The whole gang prior to the race.
My post race meal (the next day) was from a latin restaurant down the street.
There is a 90% chance that I will sign up again next year. Perhaps with a few more friends who are now motivated to try their first half-marathon. I may not be fast but if I motivate just one friend to decide to try it then I am satisfied!!!
My first distance race of the season is complete. I completed the miracle miles 15k for the second year in a row. It looks like my pre-race meal worked out for me.
We ended up having a beautiful and cooler fall morning here in Orlando. It was still hot but not blistering like in years past. It got a bit tough running sometimes in the sun but I was rewarded with cool winds and shady trees. Miles 1 and 2 were run at too fast a pace. It could’ve backfired on me but luckily I had energy to complete the race. Things started to get a bit challenging at mile 4 but by the time I got to mile 5 I got another energy boost. It wasn’t until around mile 8 that my energy stores were depleted. Mind over matter I kept at it. A last boost at the end made me complete the race in just a bit over 2 hours. If I keep up this time improvement, I am on track to meet or beat my best half-marathon time.

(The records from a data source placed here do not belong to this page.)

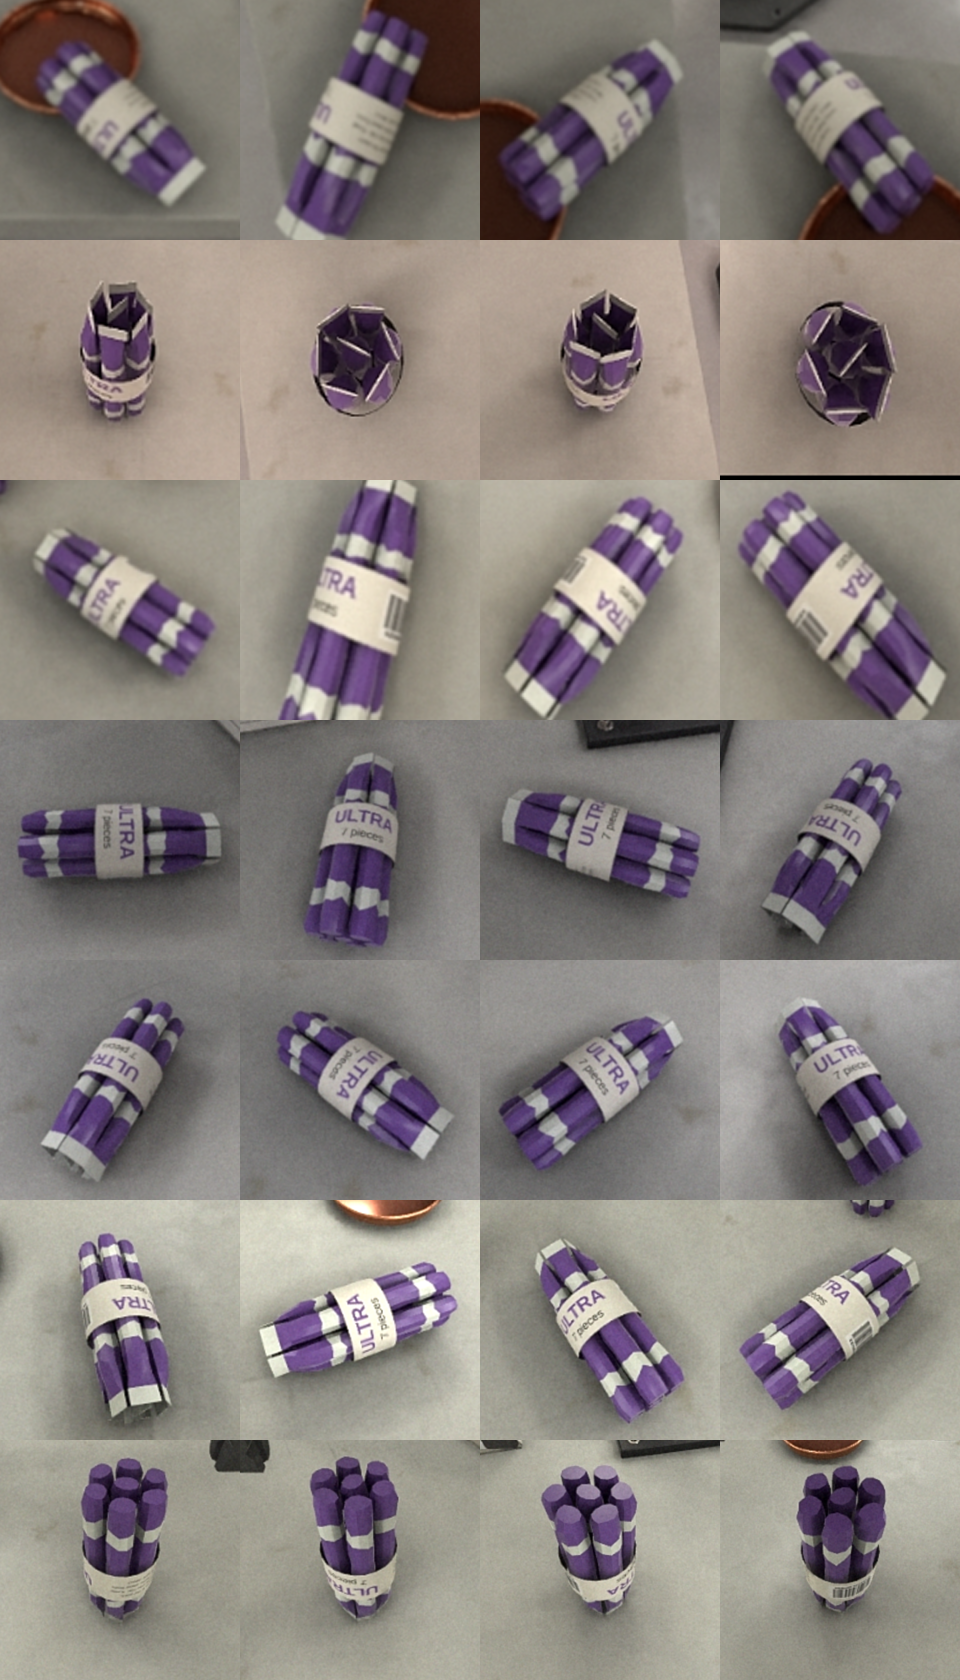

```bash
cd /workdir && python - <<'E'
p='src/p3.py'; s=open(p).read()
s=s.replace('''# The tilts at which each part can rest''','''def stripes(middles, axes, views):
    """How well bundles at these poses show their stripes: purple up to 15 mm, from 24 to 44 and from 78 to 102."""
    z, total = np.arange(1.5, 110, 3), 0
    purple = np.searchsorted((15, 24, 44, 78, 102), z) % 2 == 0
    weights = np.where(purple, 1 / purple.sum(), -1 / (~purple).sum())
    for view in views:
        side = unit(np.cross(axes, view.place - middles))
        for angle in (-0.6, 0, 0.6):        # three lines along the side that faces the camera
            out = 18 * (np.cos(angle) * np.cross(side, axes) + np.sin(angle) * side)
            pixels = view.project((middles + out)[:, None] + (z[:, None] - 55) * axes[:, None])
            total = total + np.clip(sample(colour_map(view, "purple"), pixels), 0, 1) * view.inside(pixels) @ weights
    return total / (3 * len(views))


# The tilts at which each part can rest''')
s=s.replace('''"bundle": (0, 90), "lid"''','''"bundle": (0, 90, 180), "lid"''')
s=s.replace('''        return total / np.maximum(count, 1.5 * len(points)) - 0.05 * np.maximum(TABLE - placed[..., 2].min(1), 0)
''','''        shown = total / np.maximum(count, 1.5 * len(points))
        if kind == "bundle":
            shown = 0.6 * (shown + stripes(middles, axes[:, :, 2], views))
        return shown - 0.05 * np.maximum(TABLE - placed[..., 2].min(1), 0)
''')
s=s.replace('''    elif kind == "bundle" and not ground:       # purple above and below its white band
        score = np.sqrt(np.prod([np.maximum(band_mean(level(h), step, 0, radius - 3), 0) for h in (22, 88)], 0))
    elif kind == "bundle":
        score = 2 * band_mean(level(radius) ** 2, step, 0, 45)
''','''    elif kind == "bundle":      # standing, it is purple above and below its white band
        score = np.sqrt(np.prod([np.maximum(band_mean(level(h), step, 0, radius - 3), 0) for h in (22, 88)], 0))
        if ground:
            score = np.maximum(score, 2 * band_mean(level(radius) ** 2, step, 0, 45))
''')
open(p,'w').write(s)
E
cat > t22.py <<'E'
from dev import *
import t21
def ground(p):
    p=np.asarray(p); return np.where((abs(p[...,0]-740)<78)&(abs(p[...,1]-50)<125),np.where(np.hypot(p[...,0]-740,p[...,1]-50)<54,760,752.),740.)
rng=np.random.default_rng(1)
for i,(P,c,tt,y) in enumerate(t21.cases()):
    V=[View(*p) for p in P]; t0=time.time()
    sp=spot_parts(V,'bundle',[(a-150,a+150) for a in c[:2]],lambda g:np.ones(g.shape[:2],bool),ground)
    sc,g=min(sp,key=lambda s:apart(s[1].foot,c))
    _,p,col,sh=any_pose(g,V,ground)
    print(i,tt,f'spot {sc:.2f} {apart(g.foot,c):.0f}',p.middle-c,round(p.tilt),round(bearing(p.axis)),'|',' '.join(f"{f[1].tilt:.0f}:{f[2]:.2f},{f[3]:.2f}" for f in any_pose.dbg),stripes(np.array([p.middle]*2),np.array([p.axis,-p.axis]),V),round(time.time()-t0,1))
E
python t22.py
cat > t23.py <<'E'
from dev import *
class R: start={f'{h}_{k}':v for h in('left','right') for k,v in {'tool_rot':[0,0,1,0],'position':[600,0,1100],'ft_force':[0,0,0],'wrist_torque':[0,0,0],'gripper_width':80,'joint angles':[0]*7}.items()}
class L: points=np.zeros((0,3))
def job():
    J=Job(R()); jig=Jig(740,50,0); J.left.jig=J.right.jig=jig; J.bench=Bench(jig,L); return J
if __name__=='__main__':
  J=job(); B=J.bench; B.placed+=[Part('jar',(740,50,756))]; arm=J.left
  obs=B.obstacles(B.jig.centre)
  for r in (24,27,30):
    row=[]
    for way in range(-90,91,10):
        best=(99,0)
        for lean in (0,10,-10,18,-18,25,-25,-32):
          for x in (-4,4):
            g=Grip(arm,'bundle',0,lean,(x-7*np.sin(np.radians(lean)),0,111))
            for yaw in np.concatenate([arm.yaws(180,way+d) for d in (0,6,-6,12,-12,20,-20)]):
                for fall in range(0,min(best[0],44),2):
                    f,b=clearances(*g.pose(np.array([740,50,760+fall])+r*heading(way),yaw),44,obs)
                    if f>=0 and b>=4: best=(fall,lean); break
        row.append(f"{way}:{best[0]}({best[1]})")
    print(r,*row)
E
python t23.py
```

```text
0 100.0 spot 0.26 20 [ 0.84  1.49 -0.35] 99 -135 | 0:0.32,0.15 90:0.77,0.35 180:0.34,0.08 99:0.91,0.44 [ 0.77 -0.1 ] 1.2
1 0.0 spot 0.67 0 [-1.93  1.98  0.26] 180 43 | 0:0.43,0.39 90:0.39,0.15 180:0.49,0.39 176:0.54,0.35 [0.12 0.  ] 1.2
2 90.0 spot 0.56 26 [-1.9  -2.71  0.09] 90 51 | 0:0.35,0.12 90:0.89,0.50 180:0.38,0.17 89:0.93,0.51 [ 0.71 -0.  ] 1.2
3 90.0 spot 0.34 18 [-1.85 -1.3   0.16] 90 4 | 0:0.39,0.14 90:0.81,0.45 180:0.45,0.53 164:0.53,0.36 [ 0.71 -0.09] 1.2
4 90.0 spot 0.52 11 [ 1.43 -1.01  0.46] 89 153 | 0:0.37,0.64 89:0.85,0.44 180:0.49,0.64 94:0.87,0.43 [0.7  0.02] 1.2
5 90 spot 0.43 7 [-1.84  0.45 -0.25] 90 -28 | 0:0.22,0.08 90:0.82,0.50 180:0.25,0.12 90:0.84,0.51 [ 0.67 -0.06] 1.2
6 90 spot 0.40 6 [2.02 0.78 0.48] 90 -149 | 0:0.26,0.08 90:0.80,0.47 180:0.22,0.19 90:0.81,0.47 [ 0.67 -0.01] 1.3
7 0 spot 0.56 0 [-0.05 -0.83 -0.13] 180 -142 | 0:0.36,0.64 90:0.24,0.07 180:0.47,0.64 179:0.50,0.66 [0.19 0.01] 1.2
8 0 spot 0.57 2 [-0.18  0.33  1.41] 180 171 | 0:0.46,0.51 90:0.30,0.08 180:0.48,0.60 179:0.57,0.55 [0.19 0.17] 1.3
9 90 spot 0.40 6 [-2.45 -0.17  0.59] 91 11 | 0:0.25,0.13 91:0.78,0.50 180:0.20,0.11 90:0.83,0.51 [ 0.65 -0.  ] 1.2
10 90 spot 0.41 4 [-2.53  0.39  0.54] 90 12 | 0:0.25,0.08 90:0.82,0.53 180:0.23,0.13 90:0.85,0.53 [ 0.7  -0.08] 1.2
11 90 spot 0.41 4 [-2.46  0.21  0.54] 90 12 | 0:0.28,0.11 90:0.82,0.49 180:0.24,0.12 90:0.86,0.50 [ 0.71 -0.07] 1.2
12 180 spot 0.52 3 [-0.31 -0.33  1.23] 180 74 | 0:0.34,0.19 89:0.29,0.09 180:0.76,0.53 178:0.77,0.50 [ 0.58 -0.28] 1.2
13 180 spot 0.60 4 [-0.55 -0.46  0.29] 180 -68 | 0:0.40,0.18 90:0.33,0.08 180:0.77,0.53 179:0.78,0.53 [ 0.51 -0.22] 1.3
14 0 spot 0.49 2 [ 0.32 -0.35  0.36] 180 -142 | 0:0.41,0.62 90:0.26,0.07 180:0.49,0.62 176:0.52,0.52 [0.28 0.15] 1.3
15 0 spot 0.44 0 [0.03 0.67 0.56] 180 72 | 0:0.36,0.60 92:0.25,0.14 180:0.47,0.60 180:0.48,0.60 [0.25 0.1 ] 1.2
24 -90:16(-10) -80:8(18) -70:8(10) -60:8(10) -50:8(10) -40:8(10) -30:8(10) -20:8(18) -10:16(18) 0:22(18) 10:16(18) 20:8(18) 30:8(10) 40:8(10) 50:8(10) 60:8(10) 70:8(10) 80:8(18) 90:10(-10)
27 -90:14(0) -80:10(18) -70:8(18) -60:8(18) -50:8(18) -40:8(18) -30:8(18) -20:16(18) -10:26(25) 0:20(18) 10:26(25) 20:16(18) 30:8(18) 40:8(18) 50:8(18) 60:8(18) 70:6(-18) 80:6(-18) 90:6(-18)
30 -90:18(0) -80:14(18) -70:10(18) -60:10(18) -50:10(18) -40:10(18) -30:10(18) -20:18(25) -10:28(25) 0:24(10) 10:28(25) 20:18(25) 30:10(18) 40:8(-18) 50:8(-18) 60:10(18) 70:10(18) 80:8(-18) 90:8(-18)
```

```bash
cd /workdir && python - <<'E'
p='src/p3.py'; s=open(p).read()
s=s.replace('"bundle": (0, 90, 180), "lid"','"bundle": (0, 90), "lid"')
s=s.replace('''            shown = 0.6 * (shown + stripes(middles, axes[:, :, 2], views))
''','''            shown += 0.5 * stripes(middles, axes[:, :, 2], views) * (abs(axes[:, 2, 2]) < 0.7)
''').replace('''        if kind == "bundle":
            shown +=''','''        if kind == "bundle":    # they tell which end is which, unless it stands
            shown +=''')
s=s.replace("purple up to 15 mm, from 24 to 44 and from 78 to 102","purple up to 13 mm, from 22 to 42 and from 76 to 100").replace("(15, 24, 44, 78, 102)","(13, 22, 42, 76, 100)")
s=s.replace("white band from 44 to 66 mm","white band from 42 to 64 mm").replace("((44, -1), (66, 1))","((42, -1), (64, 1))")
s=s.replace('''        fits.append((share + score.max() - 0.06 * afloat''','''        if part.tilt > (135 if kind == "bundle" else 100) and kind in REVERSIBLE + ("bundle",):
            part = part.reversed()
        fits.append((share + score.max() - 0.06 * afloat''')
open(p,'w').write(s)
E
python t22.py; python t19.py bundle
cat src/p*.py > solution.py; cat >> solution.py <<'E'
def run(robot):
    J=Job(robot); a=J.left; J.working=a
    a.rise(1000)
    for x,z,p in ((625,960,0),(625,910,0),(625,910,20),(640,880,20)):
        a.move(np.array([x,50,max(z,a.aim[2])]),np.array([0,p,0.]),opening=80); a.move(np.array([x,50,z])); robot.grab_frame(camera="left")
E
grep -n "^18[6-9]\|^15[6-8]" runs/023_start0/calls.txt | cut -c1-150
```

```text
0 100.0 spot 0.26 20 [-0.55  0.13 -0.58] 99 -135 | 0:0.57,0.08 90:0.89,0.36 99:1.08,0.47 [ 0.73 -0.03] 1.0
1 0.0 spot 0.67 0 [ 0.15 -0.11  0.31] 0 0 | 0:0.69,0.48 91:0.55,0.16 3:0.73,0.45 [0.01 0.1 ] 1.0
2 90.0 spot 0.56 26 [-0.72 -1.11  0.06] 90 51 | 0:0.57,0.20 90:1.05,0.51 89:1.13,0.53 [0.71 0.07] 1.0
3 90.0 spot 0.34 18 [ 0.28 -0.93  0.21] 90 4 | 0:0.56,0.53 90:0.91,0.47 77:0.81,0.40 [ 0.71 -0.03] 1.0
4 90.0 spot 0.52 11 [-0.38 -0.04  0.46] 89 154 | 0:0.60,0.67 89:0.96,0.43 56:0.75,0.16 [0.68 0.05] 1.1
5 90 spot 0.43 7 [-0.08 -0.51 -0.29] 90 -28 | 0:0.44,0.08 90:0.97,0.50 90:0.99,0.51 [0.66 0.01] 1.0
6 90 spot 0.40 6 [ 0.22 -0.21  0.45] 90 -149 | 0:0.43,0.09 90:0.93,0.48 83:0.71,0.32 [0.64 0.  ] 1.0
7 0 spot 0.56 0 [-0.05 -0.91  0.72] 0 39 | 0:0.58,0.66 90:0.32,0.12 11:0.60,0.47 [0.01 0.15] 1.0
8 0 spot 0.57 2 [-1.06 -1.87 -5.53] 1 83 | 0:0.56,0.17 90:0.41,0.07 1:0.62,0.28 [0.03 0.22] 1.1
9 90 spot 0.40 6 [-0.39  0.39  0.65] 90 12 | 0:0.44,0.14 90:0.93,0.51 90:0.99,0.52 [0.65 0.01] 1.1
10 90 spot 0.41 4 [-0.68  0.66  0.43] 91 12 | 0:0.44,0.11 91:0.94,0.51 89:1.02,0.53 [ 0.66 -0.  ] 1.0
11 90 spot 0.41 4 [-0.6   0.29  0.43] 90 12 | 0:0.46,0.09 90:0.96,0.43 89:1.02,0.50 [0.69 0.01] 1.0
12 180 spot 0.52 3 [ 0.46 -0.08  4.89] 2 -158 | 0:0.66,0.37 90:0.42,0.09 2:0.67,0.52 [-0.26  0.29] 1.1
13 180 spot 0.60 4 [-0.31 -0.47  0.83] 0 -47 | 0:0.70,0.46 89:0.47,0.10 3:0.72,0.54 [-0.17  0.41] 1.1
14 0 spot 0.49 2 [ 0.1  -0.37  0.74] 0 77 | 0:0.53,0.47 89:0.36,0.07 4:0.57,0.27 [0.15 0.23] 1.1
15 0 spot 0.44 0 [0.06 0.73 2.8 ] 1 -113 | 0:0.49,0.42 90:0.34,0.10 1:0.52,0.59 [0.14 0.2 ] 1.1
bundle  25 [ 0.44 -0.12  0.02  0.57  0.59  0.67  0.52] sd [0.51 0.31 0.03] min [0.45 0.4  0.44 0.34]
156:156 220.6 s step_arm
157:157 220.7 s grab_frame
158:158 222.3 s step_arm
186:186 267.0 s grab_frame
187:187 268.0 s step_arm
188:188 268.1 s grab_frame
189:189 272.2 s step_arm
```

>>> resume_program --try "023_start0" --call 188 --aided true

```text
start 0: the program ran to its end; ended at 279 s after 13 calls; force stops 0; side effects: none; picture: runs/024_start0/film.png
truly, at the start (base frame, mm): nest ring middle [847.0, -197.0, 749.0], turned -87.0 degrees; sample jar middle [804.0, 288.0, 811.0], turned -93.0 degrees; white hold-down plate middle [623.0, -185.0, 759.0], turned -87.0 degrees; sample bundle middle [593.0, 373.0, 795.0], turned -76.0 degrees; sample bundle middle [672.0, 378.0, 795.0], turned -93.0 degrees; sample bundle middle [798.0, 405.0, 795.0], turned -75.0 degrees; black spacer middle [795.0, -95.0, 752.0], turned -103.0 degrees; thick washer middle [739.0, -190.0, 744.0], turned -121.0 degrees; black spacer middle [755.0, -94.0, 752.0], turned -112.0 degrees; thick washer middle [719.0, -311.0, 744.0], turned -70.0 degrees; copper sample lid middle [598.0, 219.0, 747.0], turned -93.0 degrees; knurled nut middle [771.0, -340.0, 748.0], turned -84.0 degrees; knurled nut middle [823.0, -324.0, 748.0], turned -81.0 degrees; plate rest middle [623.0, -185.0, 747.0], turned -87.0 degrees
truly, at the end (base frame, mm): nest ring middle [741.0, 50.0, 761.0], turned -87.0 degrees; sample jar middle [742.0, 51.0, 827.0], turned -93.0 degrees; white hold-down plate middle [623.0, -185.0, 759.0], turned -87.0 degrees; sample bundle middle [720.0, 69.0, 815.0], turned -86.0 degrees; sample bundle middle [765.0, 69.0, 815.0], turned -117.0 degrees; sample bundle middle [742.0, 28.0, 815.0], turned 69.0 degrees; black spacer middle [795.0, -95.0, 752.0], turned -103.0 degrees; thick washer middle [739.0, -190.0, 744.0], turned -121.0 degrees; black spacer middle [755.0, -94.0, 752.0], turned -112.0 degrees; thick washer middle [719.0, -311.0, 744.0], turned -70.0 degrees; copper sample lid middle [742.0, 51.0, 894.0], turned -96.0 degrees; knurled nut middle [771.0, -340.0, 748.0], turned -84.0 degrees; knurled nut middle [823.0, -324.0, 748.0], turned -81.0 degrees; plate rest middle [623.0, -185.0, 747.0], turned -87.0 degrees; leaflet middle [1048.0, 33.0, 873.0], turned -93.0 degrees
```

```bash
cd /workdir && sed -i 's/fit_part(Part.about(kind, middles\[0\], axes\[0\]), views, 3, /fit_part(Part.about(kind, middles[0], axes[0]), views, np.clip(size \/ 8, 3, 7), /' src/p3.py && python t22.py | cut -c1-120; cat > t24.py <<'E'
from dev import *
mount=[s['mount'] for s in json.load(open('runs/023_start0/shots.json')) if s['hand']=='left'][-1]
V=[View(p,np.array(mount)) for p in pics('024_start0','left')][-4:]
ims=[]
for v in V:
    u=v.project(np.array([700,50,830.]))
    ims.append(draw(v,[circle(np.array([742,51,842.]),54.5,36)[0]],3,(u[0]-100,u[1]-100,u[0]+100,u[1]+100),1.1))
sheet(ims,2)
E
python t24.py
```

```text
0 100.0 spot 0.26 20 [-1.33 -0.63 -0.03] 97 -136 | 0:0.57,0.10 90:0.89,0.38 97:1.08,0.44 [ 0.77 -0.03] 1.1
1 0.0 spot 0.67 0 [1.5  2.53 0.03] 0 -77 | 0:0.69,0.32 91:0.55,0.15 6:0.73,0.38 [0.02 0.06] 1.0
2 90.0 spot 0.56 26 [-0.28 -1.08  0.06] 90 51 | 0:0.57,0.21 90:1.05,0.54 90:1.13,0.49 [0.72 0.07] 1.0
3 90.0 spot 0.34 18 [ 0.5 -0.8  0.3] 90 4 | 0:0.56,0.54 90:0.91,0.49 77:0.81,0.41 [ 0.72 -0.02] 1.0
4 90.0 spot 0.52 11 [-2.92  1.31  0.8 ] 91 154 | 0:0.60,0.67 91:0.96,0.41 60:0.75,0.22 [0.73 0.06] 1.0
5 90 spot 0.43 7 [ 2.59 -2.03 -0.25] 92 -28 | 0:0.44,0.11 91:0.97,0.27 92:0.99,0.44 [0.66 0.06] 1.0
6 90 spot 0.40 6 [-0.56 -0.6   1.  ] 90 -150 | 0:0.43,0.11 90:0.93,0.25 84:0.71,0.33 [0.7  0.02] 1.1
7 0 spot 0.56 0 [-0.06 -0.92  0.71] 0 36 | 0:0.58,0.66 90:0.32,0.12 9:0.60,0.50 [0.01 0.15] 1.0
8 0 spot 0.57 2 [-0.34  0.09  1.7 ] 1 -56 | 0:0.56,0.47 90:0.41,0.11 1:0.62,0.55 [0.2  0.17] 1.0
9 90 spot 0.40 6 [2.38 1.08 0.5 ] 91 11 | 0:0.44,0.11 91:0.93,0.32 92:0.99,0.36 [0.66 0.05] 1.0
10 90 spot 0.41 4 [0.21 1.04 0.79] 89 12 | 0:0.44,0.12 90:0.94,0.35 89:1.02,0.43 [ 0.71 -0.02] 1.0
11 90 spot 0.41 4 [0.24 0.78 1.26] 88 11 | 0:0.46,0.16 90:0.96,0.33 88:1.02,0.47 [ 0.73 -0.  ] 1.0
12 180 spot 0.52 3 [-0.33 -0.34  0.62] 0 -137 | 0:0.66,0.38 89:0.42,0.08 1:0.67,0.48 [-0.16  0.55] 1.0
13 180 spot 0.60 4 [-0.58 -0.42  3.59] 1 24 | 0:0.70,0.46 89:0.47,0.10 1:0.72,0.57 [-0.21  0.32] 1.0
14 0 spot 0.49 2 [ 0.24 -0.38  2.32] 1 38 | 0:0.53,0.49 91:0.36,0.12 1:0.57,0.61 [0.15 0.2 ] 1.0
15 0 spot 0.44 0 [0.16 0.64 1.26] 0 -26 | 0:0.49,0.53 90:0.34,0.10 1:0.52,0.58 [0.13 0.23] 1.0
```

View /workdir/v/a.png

I still haven’t found a way to beat the post race headache (or migraine as I call them). I think they are a stress headache related to repeated movements from the race. They cause the same result as my regular migraines though. I am not sure how to prevent them; I tried hard to relax my shoulders and stretch my neck and shoulders during walking breaks. If anyone has any suggestions for these I would love to hear.
The meal from last night to prepare for this morning’s race. It seems to work out well. I think I will stick with this until I get sick on salmon. A salad with olives, tomatoes and feta was served on the side.